Хуже, чем убивает, — уничтожает отца Франциска легенда, сама не зная и не видя, что делает, так же как этого не знает, не видит и он. Только что от отца отречется, как тот исчезнет с лица земли, испепелится, как плевел огнем, — уничтожится: больше не будет о нем, во всей легенде, ни слуху ни духу.
Как это ни страшно и ни удивительно, но отчасти понятно: между отцом и сыном борьба за вечную жизнь или вечную смерть. Но еще страшнее, удивительнее и уже совсем непонятно, что и с матерью Франциска могло произойти нечто подобное. Между сыном и матерью нет никакой борьбы. В сыне своем, тогда еще грешном, угадывает будущего великого Святого первая из людей, монна Пика Простейшая (та же у нее простота, нищета духовная, как у св. Франциска): „сын мой будет сыном Божьим!“ Мать ничего не сделала ему, кроме добра. Но вот и ее постигает, в легенде, та же участь, как отца Франциска: хуже, чем убийство, — уничтожение. Только что выходит Франциск из темницы, куда посадил его отец и откуда выпустила мать, — она исчезает с лица земли, так же как отец; больше и о ней ни слуху ни духу во всей легенде. Сын все-таки помнит отца: „самое тяжкое, что пришлось мне вынести в жизни, — это“, — уход от отца, а мать забывает совсем. Землю-Мать помнит, в „Песне тварей“: слава Тебе, Господи, за Мать нашу, Землю, которая носит нас всех и питает, — а родную мать забыл.[215]
Вся плоть мира, в какой-то одной точке, и для св. Франциска, так же как для св. Августина, — „из ничего почти ничто“, de nulla re реnе nullam reme, „есть, как бы не есть“, est non est. В этом они одинаково, вопреки всей своей противоположности, — „люди лунного света“.[216]
Тело дают человеку отец и мать. Кто восстает на тело свое, — восстает на отца и мать; кто его убивает, — убивает их. „Самоубийца — отцеубийца“, — не этою ли искрой божественной правды в дьявольской лжи и обожжется сердце св. Франциска?
Зимнею ночью, в такую же, может быть, лютую стужу, как та, в какую должен был пройти несколько верст, голый, по снегу, провинившийся брат, — молился однажды Франциск, в келье своей, когда дьявол позвал его трижды: „Франциск! Франциск! Франциск!“ — „Что тебе?“ — спросил Блаженный, и дьявол ответил ему: „Знай, Франциск: Бог прощает всякого грешника, если он только покается; но нет ни покаяния, ни прощения самоубийце!“ Так сказал ему дьявол и тотчас же после того разжег в нем лютую похоть. Вместо наготы Прекрасной Дамы, Бедности, явилась ему другая нагота, — чья? — святой ли Клары или одной из тех женщин, чьи ласки он мог бы купить, когда жил еще „в огне греха“?
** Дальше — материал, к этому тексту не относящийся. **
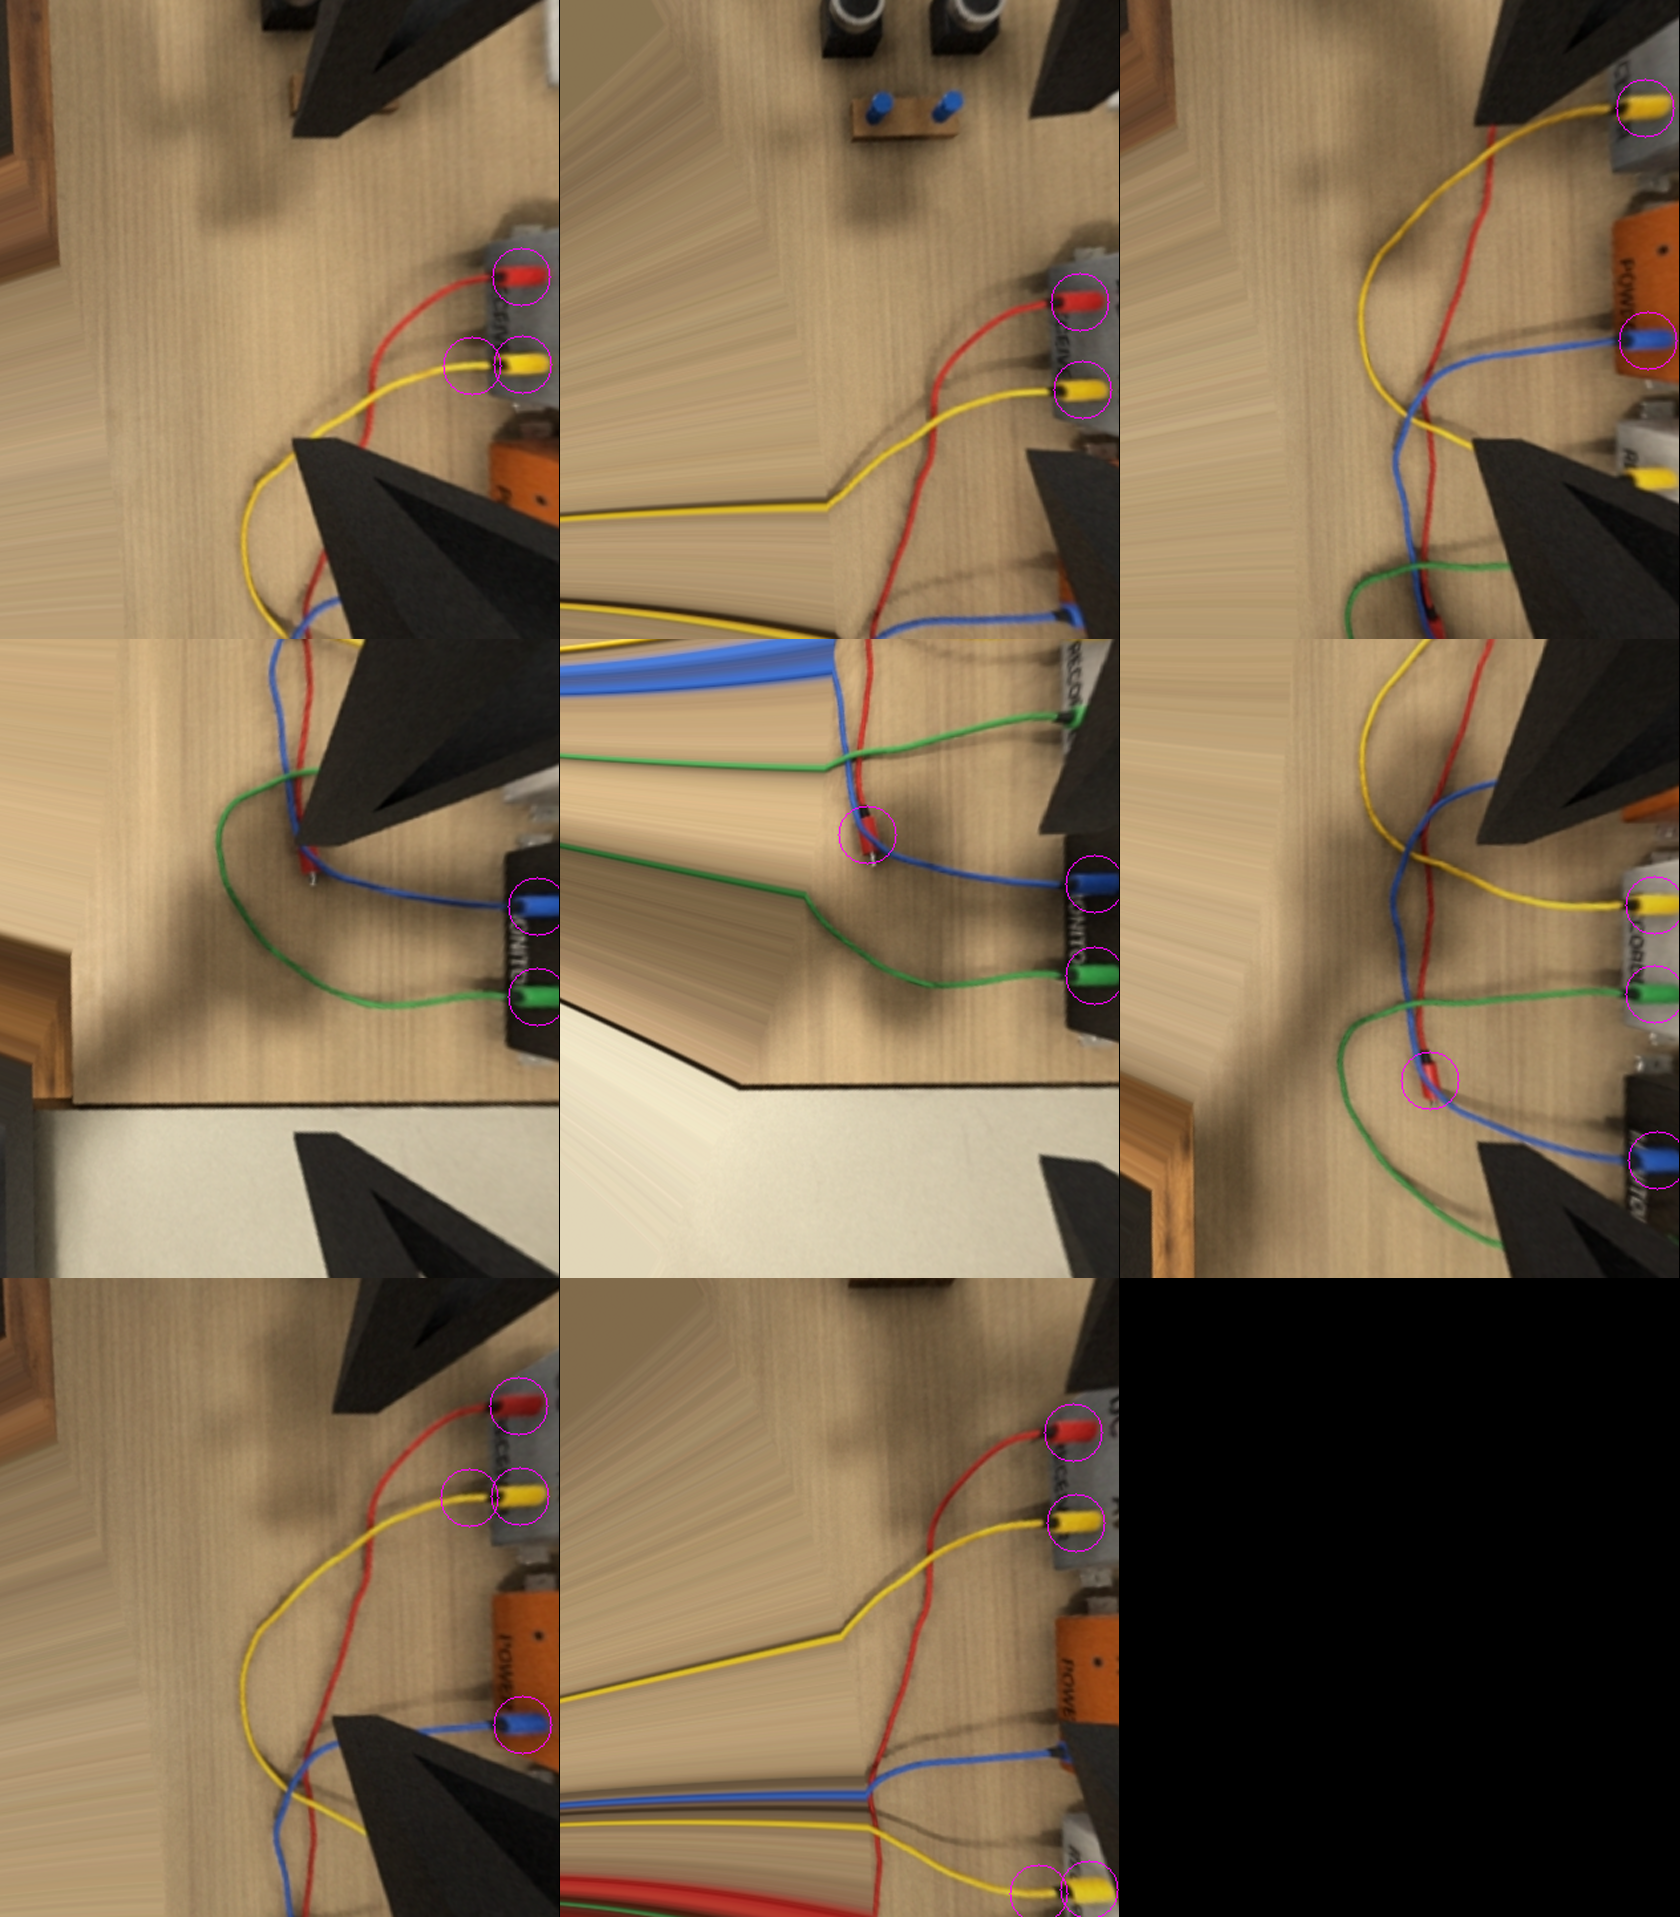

Скинул одежду Франциск, — обнажился, но уже совсем не так, как тогда, в Палате Суда, или потом, идучи в Ассизи на проповедь; поясом-веревкой начал себя бичевать по голому телу, приговаривая: „Вот тебе, вот тебе, брат мой, Осел! Я буду тебя бичевать, пока не перестанешь упрямиться!“
Тело свое называет он „братом Ослом“, но в этом ошибается, как некогда сам поймет, хотя и поздно: „Брат мой, тело, прости меня… я много пред тобой согрешил!“ Тело человеческое — самое божественное из всех созданий Творца. В эту минуту и тело Франциска — вовсе не глупый „Осел“, а мудрый Змий, падший Ангел, некогда светлейший из Херувимов. Кто же сделал Ангела дьяволом, как не сам Франциск, когда предал тело свое дьяволу? „Самоубийца“, — „отцеубийца“, — обожгла, может быть, сердце его, в ту же минуту, искра божественной правды в дьявольской лжи.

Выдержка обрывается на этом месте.